The U.S. public may have to resign itself to over one million deaths (mitigation strategy) given that reducing the number of cases to the least amount possible (suppression strategy) may be unrealistic because of the detrimental impact 18 months or more of intervention measures will have on the economy.

Imperial College acknowledged that imposing non-pharmaceutical interventions (NPIs), such as social distancing and quarantines, for 18 months or more would be an unprecedented feat that would have a “profound” impact on society and the economy.

“We emphasize that is not at all certain that suppression will succeed long term; no public health intervention with such disruptive effects on society has been previously attempted for such a long duration of time. How populations and societies will respond remains unclear,” the report said.

Nevertheless, it concluded that “epidemic suppression is the only viable strategy at the current time.”

The U.S. healthcare system will be overwhelmed even if the United States takes the less restrictive route to stem the spread of the coronavirus.

Under the most optimistic mitigation strategy, the Imperial College noted, “The surge limits for both general ward and ICU [intensive care unit] beds would be exceeded by at least 8-fold.”

The Trump administration issued its 100-page plan on Friday, the same day the president declared a national emergency.

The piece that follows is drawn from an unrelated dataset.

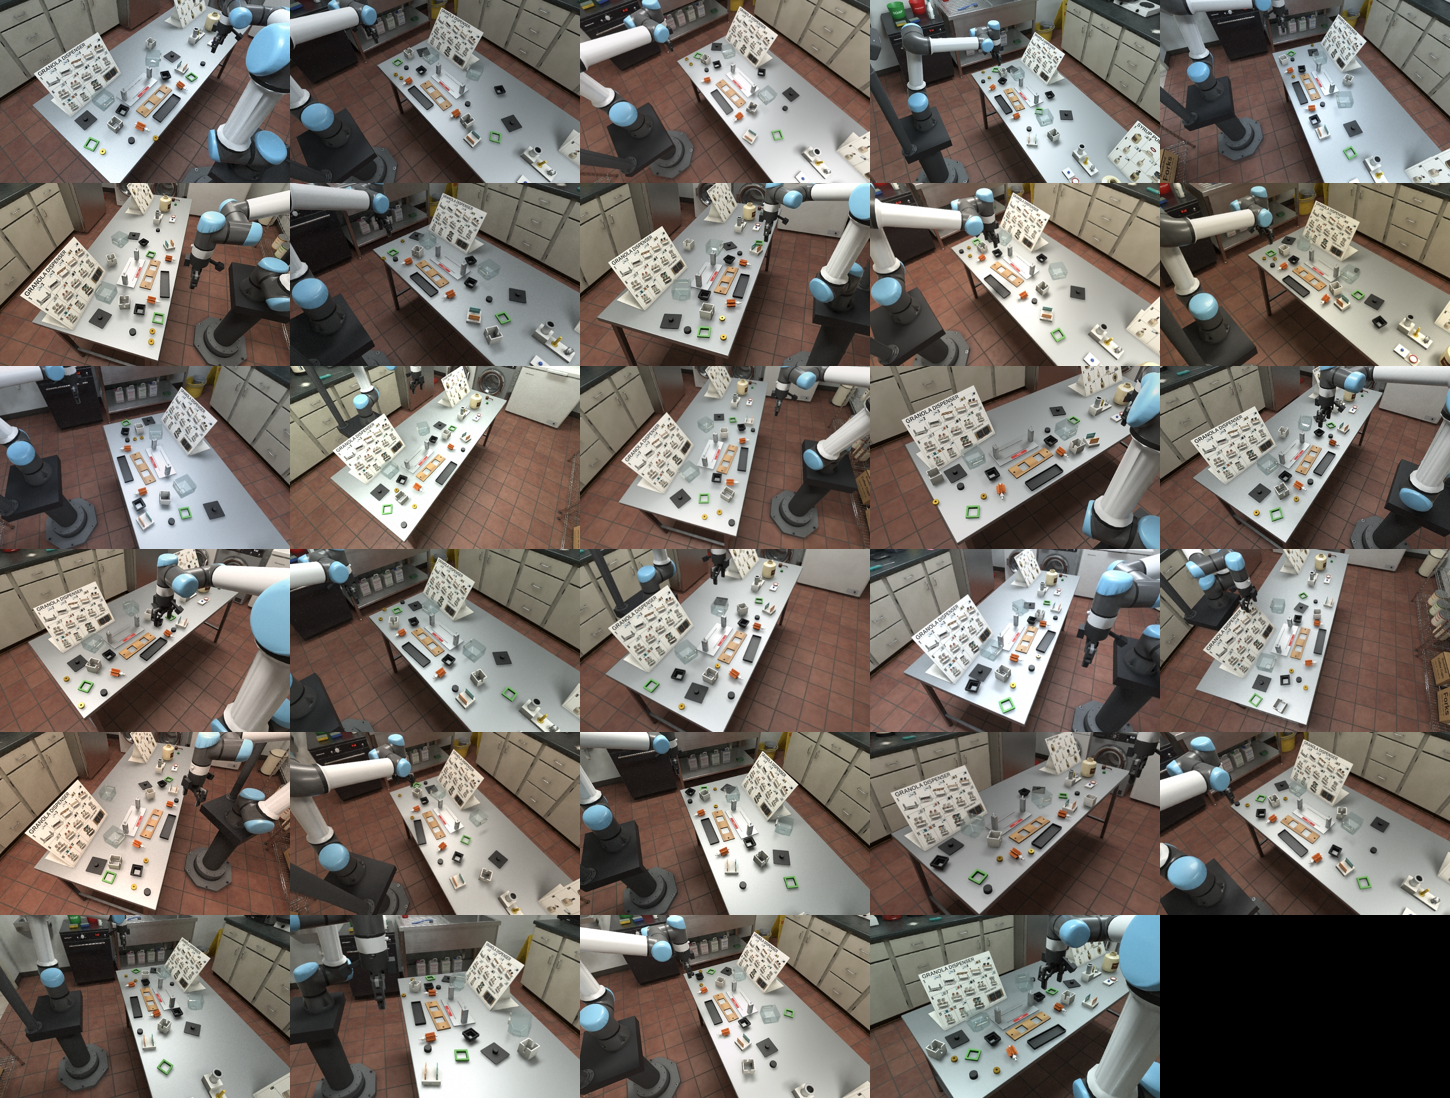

Consistent with the Imperial College report, the plan presented a grim prognosis for the spread of the disease and highlighted a response that would require action from agencies across the U.S. government and possibly employing special presidential powers to mobilize the private sector.

Trump has already announced that he would use the Defense Production Act of 1950 to address severe shortages of supplies needed for combating the coronavirus outbreak in the U.S.

The Cold War-era law forces the American industry to intensify the production of essential equipment and supplies — ventilators, respirators, and protective gear for healthcare workers.

Besides a vaccine, the U.S. is also working on developing other medicinal therapies to combat coronavirus symptoms that could take a few months to disseminate, Trump’s coronavirus task force indicated on Thursday.